Considerations for Physicians
Physicians must determine if any of their business practices breach their fiduciary duty to their patients or are otherwise legally improper:
1. All physicians must personally read the safe harbor regulations and the accompanying preface by the OIG.
2. They must determine their state’s laws on physicians as fiduciaries. This includes commercial bribery laws and cases holding that the physician is a fiduciary.
3. If the attorney who drafted or reviewed their medical business arrangements did not provide full information about the potential risks of these arrangements, they must request this information.
4. If they did receive a disclosure of risks, they must ask their attorney if the safe harbor regulations have modified these risks.
5. If they are in a noncomplying deal, a written opinion on the specific problems and how they might be remedied is needed.
6. If they feel they were not properly advised of the risks when entering into the arrangement, they should consider getting a second opinion from an attorney who was not involved with the original attorney or the original deal.
Physicians must educate themselves about the problems of financial conflicts of interest with their patients. Conflicts should be avoided when possible and disclosed when they cannot be avoided. In some cases, such as the disclosure of the selection criteria for physician referral services, disclosure is legally required. In all cases, there is an ethical duty to disclose interests in medical care businesses and other potential conflicts of interest.
The nature of the fiduciary relationship is such that disclosure does not cure conflicts of interest. The physician–patient relationship is a fiduciary relationship precisely because patients must rely on their physician’s integrity. Disclosing a conflict of interest does not help the patient avoid the effects of the conflict. Disclosure can show good faith but will not make an improper activity legally acceptable.

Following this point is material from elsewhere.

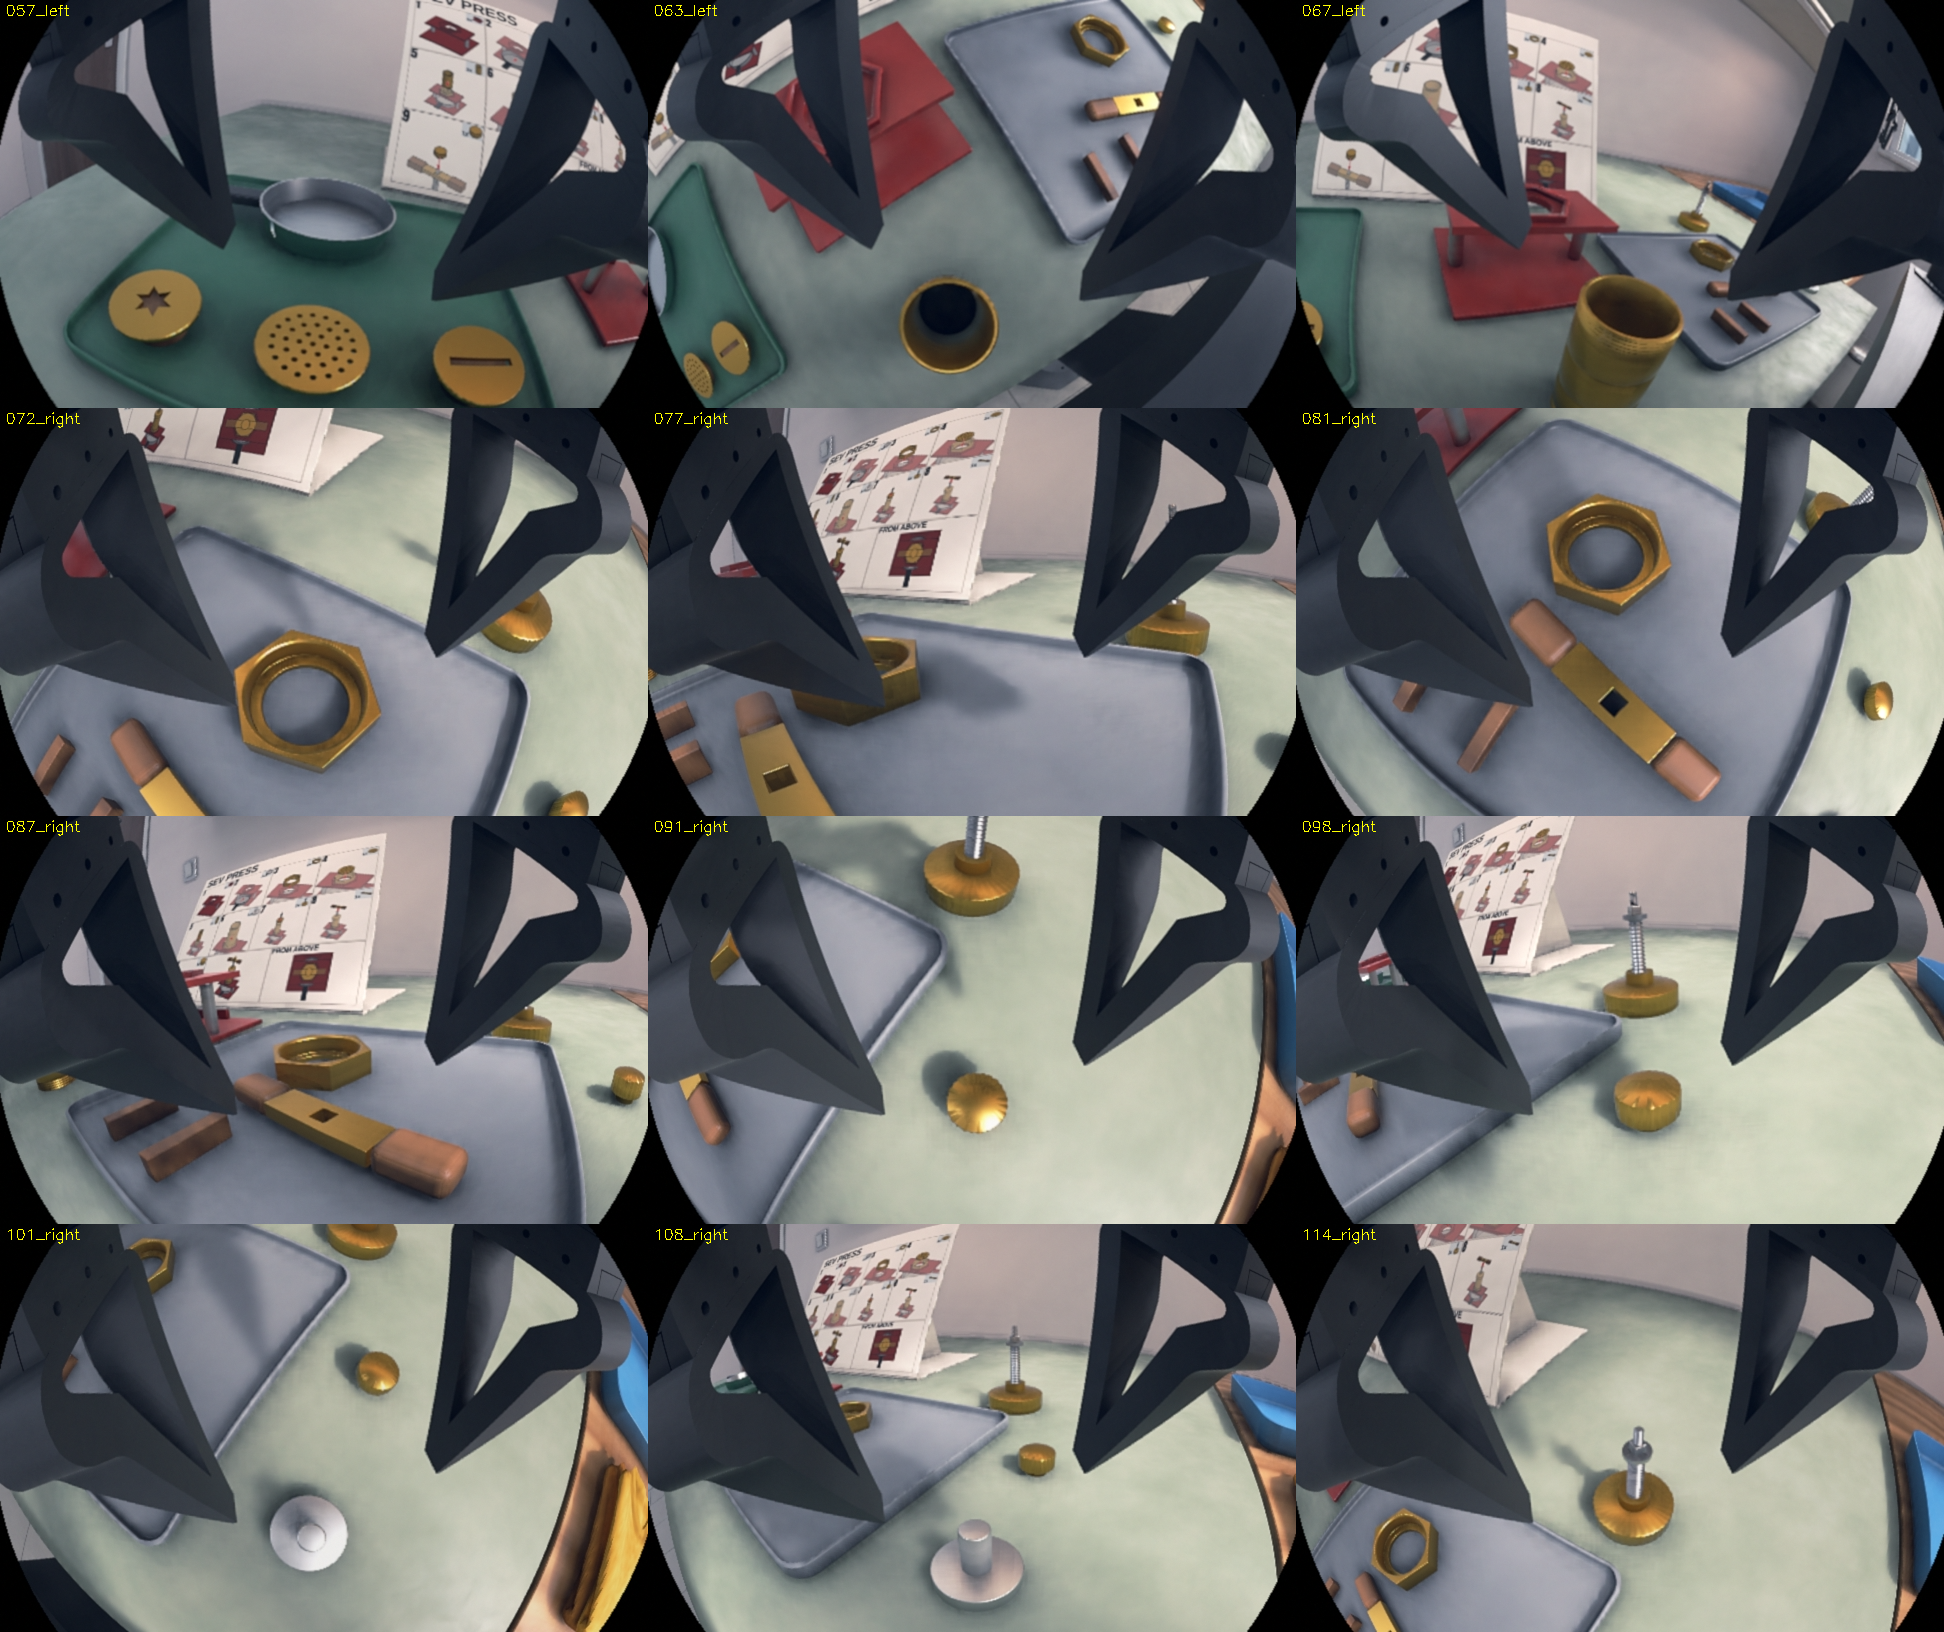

Managing conflicts of interest poses a profound ethical problem for physicians and for the rest of society. They underlie questions about appropriate termination of life support, access to care for indigents, and many other critical medical care problems. If physicians and their attorneys continue to ignore the significance of financial conflicts of interest, they should not be surprised by ever more Draconian laws regulating medical business practices.